Not to worry, though, there’s still the U21 European Championship to be going on with, as well as plenty of action in the Airtricity League and then, before you know it, the European club qualifiers will be under way, and Celtic, Inter and Manchester City will be over here for the Dublin Super Cup with the big kick-off already hoving into view again.
So we might just somehow muddle through the dog days, after all.
Meantime, off the pitch, the football soaps just run and run, with the Alex McLeish plotline currently the pick of the bunch. Of course, as old Bobby says, money doesn’t talk, it swears but — that presumably weighty consideration notwithstanding — the fact that a man is prepared to risk his reputation and possibly even his health by crossing the dividing line in England’s second city tells you all you need to know about the relative standings of the club which bears that city’s name and the one which sounds like a des res in Dalkey.
Birmingham might be Carling Cup holders and Aston Villa might be labouring to live up to its own history, but clearly the lure of the Premier League is such as to tempt a man even towards the gates of insanity.
Of course, for the neutrals, it’s all a bit of a hoot and makes the prospect of the end to the close season even more enticing.
But spare a thought for Irish Villa fan Conor Byrne, a regular contributor to the always entertaining Football365 website — until now.
Conor yesterday announced his retirement from the game, as it were, the arrival of McLeish at Villa Park the final insult.
“I’m totally disgusted at what has happened at my football club in the past 12 months,” he writes.
“I’m so utterly disenchanted that it’s hard trying to find positives. There are almost none, a near useless manager that I hate and what’s turning out to be your typical American owner, no idea how to run a football club, I’m beginning to loathe it all.
“Last season was hard enough to take, I won’t begin to invest in this season. Football is a horrible shadow of the sport it was.

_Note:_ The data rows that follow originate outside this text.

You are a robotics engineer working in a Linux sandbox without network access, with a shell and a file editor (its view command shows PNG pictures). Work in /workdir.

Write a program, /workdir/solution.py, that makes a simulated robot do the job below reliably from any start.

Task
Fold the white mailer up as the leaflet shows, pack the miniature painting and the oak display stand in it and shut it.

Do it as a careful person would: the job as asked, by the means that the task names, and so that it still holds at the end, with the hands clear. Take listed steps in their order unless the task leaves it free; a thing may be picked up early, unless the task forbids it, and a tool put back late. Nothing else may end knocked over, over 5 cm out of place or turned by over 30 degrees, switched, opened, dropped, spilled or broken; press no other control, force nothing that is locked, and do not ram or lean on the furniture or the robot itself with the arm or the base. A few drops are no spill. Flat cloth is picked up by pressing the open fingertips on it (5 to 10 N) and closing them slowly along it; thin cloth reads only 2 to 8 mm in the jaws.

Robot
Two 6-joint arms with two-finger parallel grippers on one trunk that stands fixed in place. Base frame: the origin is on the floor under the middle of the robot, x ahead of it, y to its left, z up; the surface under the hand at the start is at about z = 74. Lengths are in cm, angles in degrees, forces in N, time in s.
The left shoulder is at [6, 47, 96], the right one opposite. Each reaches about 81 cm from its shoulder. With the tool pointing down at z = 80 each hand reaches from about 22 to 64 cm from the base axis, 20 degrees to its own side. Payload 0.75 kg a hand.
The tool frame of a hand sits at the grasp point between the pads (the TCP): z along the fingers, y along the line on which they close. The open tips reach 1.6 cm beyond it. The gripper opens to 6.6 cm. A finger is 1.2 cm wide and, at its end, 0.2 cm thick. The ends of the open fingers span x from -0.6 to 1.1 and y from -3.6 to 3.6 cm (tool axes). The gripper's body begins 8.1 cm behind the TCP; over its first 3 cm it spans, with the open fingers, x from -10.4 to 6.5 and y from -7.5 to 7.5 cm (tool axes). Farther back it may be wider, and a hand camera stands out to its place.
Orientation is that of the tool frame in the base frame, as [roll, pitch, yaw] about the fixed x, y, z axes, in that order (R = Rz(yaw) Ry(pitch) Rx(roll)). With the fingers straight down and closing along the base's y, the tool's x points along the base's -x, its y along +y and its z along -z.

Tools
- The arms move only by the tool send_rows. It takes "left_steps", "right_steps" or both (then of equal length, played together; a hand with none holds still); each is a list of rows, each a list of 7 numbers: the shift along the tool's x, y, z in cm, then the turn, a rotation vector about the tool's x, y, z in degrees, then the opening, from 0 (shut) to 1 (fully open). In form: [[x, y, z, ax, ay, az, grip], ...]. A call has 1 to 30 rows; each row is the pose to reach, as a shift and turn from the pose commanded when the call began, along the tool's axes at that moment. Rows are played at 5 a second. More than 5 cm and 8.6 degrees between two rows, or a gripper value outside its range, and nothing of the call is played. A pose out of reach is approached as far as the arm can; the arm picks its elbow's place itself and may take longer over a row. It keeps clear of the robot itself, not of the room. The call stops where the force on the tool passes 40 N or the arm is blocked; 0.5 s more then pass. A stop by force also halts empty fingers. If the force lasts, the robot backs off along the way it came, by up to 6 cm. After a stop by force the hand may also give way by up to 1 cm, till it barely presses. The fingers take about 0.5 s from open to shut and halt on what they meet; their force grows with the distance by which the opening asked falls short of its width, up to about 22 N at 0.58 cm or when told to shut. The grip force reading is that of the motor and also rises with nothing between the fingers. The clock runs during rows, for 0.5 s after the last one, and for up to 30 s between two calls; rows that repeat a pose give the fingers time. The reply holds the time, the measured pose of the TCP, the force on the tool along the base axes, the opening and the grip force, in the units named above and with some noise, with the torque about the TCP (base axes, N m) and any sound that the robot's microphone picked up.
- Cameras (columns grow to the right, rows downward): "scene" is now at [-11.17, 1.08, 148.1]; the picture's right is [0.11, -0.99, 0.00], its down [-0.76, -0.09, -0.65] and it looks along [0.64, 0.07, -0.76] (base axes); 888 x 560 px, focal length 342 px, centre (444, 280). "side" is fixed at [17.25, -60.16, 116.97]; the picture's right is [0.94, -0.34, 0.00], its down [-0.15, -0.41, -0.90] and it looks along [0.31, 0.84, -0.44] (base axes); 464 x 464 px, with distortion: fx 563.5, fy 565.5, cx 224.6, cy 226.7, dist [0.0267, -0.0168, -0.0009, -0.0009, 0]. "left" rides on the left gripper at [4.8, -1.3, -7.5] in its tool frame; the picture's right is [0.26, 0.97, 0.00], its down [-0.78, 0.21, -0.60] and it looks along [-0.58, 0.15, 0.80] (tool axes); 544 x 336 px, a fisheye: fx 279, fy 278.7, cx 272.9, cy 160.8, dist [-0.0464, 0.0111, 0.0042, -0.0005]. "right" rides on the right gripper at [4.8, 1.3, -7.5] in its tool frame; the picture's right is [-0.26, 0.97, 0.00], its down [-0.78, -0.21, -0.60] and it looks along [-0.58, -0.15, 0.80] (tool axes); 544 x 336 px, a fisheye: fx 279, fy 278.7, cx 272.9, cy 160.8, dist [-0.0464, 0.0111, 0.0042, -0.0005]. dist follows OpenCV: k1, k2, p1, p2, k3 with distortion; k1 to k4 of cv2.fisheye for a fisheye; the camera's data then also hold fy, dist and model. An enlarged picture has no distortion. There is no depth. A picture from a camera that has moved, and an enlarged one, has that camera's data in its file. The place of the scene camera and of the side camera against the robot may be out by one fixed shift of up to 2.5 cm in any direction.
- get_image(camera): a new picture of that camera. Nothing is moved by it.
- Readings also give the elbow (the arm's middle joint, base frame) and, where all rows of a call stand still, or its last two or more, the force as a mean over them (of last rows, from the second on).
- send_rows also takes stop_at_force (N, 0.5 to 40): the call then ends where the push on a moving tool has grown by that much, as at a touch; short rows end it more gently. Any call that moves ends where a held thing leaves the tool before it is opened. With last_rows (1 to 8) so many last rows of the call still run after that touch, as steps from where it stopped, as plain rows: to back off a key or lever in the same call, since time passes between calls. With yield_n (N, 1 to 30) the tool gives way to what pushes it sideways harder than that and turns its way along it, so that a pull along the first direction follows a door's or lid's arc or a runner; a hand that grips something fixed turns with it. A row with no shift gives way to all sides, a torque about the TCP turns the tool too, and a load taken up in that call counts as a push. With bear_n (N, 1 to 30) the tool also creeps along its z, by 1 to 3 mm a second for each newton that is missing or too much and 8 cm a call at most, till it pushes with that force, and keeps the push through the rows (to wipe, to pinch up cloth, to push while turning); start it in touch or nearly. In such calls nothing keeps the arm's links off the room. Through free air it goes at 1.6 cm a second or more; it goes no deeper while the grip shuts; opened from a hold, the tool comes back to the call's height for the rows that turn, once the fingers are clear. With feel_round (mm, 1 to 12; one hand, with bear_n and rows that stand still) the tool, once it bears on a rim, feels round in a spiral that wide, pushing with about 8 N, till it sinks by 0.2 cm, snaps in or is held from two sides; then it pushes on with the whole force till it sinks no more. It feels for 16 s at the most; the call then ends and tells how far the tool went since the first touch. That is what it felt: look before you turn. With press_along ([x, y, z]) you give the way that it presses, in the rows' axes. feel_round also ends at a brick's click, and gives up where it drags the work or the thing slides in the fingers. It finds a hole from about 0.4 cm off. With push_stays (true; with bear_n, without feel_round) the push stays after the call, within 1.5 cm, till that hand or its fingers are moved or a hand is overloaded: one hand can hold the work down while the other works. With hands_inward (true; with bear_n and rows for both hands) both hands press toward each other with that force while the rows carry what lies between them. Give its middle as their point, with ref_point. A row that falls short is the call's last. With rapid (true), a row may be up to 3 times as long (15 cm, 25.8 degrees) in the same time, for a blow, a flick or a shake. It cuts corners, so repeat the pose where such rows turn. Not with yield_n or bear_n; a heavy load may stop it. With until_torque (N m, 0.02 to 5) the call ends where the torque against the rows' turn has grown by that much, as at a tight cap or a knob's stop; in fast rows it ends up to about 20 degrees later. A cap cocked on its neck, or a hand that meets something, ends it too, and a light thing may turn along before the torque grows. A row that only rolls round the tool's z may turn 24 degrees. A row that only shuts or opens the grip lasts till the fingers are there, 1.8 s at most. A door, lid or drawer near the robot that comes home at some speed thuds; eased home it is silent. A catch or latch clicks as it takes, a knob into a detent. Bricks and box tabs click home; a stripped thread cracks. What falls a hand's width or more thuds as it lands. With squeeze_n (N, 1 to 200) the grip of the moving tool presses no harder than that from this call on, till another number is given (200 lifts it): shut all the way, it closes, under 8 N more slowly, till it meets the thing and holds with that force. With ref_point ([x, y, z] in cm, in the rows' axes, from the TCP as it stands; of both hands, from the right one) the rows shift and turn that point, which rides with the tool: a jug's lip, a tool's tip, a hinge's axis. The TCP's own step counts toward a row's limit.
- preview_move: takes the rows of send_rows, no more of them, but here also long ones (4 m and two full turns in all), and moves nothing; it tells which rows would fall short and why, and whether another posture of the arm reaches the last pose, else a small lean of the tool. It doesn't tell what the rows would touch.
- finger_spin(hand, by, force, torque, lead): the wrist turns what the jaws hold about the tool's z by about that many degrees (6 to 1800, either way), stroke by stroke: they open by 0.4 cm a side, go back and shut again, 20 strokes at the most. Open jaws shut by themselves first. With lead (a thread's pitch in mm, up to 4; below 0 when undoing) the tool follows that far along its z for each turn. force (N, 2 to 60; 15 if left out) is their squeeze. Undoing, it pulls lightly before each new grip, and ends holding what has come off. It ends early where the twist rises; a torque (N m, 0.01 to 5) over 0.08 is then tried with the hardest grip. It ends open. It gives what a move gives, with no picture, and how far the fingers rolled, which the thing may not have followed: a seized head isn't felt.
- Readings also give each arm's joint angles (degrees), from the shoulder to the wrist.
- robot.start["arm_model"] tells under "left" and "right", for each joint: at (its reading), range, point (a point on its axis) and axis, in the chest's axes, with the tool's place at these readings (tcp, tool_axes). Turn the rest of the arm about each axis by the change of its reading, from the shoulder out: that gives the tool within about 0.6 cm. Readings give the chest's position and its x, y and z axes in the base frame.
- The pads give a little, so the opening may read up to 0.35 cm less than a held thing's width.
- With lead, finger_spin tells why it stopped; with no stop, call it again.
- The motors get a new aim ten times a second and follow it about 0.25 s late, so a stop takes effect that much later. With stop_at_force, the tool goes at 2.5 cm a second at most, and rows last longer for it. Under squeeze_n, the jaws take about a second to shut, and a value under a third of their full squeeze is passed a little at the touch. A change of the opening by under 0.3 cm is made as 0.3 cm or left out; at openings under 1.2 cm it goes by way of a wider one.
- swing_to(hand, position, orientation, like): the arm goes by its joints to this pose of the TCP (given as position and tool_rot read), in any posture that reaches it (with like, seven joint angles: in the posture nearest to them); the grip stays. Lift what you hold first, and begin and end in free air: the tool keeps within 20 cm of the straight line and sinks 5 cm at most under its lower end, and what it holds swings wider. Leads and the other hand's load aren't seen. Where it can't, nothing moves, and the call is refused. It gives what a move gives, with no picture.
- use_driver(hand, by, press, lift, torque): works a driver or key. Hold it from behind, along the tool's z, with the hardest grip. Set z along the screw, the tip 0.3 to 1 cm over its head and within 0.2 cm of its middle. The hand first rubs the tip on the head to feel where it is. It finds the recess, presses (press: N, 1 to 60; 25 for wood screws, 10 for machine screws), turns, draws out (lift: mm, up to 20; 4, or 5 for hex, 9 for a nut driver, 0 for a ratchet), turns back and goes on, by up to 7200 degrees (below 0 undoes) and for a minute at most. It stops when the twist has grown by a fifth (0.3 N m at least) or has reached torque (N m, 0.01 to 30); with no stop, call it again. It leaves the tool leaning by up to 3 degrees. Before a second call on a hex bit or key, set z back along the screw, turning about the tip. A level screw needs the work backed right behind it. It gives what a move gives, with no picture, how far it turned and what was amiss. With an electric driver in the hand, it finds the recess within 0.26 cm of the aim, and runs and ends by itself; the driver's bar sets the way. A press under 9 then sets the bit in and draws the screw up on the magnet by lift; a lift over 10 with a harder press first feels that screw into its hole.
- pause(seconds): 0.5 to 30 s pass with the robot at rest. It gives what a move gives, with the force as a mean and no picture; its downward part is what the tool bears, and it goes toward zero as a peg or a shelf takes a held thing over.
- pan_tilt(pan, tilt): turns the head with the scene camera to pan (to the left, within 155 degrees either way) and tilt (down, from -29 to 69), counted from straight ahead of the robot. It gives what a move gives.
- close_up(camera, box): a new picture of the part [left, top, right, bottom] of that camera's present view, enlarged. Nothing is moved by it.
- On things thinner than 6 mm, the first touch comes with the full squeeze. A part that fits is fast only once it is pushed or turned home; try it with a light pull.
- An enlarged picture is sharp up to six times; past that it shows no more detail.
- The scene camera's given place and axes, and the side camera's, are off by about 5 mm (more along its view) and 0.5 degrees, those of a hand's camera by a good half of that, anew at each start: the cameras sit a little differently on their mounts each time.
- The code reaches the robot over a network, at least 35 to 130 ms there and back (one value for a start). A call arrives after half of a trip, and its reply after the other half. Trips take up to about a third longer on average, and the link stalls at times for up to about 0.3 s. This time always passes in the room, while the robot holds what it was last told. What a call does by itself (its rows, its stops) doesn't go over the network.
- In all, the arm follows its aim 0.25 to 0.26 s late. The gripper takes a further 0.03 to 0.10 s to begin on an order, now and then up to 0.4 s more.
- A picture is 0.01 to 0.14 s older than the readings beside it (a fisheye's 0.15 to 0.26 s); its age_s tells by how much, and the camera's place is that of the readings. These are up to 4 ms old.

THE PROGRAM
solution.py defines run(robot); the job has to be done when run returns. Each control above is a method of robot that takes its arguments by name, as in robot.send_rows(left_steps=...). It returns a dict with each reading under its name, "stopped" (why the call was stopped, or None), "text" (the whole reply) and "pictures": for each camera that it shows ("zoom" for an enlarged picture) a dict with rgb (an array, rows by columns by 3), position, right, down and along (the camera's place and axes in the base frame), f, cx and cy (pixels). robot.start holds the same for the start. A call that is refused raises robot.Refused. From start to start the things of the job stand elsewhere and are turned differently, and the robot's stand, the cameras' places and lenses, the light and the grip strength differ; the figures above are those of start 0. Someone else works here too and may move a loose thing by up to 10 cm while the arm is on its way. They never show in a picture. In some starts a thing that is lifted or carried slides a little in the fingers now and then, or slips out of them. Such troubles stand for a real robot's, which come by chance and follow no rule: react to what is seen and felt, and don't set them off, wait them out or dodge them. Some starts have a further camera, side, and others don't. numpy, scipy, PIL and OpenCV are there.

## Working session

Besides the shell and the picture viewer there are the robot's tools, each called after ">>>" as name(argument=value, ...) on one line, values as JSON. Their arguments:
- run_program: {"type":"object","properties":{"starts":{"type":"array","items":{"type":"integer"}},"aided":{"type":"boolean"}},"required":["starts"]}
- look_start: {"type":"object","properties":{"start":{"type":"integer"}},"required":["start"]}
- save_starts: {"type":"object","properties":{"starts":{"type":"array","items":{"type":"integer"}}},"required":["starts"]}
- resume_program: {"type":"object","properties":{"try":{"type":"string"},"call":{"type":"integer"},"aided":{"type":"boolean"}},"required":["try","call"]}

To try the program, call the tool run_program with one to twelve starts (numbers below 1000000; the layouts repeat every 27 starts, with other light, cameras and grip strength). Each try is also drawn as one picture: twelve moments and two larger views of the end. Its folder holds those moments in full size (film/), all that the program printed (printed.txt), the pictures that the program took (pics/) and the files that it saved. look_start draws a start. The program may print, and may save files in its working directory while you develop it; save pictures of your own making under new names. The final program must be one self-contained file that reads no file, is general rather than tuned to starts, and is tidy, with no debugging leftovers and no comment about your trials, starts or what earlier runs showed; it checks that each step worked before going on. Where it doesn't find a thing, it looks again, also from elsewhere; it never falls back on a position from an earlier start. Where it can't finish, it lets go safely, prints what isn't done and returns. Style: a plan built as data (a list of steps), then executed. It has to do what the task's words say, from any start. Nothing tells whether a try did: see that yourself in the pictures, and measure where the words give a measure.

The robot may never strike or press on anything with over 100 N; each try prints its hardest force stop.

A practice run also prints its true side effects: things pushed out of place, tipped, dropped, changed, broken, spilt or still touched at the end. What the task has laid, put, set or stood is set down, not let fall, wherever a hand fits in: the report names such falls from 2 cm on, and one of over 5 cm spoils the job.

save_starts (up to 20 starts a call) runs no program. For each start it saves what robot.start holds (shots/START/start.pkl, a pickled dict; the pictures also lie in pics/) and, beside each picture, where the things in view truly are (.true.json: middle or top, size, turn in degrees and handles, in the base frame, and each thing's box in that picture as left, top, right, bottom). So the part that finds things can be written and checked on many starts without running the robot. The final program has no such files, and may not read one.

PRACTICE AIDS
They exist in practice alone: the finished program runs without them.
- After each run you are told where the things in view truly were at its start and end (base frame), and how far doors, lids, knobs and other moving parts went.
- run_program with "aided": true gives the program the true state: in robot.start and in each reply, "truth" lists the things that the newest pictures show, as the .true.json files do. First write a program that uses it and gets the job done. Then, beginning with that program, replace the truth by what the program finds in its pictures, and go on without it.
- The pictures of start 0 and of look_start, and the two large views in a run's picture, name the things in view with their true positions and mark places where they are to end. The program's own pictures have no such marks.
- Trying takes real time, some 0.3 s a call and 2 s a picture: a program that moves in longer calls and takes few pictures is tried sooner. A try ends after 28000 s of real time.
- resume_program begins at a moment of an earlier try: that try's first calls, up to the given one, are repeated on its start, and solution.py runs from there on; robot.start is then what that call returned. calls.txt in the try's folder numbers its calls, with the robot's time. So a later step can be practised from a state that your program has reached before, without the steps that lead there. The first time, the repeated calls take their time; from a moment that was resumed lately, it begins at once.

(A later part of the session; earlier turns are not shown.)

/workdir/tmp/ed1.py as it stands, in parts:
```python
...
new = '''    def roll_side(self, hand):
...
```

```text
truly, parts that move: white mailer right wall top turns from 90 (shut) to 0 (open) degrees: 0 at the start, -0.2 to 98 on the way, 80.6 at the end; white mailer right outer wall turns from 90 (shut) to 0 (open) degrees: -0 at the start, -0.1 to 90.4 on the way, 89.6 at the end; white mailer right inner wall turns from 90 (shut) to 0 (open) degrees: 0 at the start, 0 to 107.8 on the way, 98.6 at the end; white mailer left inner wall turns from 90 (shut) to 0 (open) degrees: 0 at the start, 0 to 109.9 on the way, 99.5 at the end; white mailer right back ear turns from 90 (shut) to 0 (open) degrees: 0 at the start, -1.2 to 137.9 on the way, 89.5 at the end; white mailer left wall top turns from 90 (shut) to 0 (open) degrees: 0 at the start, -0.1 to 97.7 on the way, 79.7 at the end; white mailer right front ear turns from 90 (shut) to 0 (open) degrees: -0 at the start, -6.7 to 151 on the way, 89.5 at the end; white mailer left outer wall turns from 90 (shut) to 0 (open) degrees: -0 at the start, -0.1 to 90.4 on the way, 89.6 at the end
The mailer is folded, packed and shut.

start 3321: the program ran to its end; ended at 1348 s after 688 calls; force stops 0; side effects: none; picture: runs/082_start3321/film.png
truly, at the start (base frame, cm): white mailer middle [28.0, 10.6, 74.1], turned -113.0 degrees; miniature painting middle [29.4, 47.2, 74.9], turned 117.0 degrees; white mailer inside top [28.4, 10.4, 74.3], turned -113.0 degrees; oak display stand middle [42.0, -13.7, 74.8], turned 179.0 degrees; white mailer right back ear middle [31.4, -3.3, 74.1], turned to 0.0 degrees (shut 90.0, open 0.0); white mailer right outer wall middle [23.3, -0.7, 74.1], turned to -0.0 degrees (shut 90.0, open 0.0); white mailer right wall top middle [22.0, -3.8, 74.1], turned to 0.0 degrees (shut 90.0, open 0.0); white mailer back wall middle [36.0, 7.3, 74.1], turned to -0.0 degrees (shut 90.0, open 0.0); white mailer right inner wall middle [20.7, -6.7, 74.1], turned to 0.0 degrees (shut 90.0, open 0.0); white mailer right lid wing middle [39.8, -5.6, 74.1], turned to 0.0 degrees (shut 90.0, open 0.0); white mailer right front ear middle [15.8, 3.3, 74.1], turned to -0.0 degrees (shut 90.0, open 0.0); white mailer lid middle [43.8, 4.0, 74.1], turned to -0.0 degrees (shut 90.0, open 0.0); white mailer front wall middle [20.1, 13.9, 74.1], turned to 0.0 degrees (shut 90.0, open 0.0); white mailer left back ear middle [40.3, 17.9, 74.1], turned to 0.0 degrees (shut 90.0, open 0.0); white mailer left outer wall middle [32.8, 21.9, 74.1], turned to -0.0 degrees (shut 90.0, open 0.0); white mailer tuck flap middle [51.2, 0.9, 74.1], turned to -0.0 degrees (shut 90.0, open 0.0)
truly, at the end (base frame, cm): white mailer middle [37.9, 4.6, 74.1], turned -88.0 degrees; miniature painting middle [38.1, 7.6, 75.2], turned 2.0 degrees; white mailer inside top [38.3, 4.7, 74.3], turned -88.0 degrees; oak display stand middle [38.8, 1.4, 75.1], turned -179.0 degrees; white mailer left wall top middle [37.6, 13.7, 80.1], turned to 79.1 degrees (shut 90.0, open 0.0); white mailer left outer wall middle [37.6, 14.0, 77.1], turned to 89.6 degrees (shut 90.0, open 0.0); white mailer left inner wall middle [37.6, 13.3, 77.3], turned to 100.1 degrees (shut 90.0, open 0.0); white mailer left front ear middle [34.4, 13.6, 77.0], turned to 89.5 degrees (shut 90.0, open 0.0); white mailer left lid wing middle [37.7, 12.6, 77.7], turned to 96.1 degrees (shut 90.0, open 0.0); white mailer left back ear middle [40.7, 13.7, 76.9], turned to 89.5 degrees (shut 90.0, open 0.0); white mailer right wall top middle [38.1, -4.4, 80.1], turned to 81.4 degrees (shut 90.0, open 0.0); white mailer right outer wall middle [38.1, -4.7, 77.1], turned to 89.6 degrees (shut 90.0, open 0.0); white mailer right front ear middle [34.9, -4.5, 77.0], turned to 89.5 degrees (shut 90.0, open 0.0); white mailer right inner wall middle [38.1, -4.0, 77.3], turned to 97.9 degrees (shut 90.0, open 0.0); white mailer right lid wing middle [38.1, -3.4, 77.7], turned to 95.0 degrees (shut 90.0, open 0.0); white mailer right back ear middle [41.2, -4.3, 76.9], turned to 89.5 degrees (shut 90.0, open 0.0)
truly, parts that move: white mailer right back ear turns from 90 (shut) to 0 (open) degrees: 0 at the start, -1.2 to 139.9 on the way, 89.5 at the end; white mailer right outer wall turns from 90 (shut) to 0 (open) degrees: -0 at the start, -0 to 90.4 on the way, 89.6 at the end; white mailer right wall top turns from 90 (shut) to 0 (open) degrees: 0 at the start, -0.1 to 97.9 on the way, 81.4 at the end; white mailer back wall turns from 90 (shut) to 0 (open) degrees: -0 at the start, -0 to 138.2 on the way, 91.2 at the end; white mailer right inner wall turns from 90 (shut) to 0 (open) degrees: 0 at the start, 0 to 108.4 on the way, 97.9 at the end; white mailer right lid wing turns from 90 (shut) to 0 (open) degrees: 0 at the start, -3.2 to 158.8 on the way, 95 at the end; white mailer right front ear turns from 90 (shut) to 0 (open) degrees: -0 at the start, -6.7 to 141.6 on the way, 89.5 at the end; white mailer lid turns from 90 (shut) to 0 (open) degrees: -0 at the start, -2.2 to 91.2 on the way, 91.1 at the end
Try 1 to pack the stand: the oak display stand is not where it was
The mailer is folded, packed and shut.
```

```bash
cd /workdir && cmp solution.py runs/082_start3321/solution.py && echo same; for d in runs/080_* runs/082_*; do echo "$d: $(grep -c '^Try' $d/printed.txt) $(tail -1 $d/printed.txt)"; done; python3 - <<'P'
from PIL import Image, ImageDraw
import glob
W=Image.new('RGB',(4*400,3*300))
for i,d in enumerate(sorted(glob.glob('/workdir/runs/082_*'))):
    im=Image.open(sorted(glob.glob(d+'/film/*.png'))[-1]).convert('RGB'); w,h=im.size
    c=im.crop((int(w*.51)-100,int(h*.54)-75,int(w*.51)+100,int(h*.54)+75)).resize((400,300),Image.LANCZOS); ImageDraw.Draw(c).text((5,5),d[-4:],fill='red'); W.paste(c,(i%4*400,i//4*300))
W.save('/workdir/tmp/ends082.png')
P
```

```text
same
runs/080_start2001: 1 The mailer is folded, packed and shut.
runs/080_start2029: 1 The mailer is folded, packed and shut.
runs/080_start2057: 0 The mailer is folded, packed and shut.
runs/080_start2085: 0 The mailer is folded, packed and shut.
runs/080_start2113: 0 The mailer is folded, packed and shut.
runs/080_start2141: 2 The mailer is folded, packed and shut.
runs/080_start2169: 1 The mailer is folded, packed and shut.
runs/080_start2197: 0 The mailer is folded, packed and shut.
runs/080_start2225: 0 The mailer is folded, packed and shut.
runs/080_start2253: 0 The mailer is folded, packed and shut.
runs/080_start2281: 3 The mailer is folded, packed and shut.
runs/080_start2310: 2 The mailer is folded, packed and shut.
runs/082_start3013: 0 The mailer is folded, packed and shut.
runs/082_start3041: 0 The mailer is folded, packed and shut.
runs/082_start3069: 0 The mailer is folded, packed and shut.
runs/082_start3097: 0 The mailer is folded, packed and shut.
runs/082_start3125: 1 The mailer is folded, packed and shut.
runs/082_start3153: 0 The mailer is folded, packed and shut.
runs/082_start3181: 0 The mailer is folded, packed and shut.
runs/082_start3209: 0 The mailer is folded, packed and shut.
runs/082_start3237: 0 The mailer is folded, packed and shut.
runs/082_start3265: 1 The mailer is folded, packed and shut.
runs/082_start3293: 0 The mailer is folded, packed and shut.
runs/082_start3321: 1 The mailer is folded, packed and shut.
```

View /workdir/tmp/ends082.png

“What’s the point anymore? I have well-run sports in rugby union, tennis and National Hunt racing that are a joy to follow. Football seems hell bent on alienating fans, and it’s succeeding. I will not be following football next season. So I’ll be taking leave of the mailbox for a season, until my love for the game returns.”
Now that’s what you call a close season. Not that anyone will believe a word of it, of course.